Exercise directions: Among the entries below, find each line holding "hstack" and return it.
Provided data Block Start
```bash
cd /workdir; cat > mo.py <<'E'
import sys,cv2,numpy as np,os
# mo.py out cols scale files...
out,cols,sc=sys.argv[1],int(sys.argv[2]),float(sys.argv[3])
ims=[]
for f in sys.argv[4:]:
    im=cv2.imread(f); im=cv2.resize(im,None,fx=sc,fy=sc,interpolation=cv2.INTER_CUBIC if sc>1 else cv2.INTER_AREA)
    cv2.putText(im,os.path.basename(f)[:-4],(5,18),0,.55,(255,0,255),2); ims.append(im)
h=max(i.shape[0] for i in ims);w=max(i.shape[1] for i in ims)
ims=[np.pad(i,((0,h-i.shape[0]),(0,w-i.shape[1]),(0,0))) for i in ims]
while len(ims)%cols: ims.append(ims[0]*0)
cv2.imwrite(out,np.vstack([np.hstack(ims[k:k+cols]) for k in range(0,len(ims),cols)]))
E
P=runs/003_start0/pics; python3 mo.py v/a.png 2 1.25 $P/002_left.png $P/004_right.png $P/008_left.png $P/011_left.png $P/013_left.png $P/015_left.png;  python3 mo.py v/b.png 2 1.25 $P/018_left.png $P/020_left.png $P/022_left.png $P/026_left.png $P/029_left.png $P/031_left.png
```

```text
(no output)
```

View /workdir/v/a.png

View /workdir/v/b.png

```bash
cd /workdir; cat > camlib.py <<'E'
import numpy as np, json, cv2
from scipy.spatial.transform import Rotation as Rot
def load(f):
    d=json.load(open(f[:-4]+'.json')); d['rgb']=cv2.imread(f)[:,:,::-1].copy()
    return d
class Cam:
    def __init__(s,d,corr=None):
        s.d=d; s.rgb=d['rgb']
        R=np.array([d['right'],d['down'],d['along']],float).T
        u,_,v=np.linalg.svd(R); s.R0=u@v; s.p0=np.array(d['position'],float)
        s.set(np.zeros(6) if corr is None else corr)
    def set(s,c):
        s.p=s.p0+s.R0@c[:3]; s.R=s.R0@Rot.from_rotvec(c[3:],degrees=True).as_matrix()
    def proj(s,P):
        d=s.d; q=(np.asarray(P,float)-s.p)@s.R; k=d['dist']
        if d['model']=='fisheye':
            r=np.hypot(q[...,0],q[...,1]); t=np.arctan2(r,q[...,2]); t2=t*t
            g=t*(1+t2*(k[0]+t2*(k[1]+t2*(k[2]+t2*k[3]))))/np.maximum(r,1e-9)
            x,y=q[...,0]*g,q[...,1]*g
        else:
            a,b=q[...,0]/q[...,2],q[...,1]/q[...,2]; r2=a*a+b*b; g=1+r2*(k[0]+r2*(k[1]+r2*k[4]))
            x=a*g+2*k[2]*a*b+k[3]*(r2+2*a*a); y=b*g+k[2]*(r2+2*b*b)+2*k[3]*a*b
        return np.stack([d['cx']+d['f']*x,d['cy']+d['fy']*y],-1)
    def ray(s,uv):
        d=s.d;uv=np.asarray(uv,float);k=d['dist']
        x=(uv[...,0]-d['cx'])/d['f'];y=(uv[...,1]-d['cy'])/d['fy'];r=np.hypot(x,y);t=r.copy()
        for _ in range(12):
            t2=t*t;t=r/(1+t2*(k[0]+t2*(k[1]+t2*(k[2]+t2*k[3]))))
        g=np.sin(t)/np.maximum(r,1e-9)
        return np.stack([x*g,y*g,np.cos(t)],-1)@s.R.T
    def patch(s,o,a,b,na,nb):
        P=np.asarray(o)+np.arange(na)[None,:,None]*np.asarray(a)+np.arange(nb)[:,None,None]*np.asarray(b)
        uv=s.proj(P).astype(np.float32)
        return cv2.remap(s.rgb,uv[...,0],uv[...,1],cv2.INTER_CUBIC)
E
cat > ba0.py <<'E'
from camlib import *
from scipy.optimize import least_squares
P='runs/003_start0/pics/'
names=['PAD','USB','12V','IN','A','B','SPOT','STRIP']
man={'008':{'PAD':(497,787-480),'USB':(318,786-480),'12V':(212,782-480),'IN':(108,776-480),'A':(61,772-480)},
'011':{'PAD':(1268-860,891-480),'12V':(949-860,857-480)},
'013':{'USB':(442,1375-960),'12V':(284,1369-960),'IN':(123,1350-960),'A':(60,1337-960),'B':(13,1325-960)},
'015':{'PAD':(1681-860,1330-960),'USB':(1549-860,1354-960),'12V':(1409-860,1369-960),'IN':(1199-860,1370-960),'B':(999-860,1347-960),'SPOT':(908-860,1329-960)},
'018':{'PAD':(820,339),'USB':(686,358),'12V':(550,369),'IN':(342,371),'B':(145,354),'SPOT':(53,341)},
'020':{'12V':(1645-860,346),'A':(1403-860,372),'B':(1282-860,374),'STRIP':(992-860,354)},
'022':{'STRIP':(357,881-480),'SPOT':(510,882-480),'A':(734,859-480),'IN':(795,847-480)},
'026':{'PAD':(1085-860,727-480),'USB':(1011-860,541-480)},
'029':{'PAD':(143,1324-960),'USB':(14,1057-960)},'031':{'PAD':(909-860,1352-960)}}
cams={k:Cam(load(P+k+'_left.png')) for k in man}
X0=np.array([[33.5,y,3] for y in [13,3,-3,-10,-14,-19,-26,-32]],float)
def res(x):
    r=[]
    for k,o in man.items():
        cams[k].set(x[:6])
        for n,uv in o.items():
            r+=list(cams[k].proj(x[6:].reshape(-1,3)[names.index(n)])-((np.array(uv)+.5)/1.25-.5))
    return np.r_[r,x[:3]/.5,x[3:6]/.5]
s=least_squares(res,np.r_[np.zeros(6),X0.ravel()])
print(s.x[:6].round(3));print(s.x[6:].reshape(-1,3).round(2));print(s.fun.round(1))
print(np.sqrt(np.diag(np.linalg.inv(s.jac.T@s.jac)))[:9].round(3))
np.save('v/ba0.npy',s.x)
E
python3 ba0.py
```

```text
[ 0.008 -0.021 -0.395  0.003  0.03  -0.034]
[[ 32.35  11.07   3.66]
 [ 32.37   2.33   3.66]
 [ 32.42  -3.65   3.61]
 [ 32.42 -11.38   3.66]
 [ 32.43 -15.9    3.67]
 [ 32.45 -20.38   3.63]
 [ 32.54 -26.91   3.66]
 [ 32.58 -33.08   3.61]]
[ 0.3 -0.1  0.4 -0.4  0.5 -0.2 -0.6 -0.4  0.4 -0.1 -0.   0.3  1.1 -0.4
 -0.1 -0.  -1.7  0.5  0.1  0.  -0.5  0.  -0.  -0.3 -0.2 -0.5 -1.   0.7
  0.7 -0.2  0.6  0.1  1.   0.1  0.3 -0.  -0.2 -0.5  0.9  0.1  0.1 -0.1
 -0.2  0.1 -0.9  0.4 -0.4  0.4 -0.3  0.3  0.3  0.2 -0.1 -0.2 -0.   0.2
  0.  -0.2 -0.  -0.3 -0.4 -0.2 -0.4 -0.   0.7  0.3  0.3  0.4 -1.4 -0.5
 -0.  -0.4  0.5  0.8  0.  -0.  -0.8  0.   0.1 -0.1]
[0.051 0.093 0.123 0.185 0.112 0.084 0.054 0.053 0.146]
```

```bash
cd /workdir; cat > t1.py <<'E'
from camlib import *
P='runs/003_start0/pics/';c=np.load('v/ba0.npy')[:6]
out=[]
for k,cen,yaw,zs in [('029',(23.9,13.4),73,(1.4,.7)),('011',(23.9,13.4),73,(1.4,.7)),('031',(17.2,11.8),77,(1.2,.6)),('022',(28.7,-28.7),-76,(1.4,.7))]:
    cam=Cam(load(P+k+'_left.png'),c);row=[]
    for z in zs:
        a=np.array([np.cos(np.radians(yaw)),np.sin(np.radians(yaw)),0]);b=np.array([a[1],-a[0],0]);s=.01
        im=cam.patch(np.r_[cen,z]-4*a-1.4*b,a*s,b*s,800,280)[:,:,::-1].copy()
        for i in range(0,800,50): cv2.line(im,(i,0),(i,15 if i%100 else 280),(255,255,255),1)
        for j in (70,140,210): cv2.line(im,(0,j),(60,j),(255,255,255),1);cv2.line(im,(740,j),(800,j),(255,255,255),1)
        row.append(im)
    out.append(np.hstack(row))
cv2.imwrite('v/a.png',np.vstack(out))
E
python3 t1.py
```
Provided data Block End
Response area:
cv2.imwrite(out,np.vstack([np.hstack(ims[k:k+cols]) for k in range(0,len(ims),cols)]))
    out.append(np.hstack(row))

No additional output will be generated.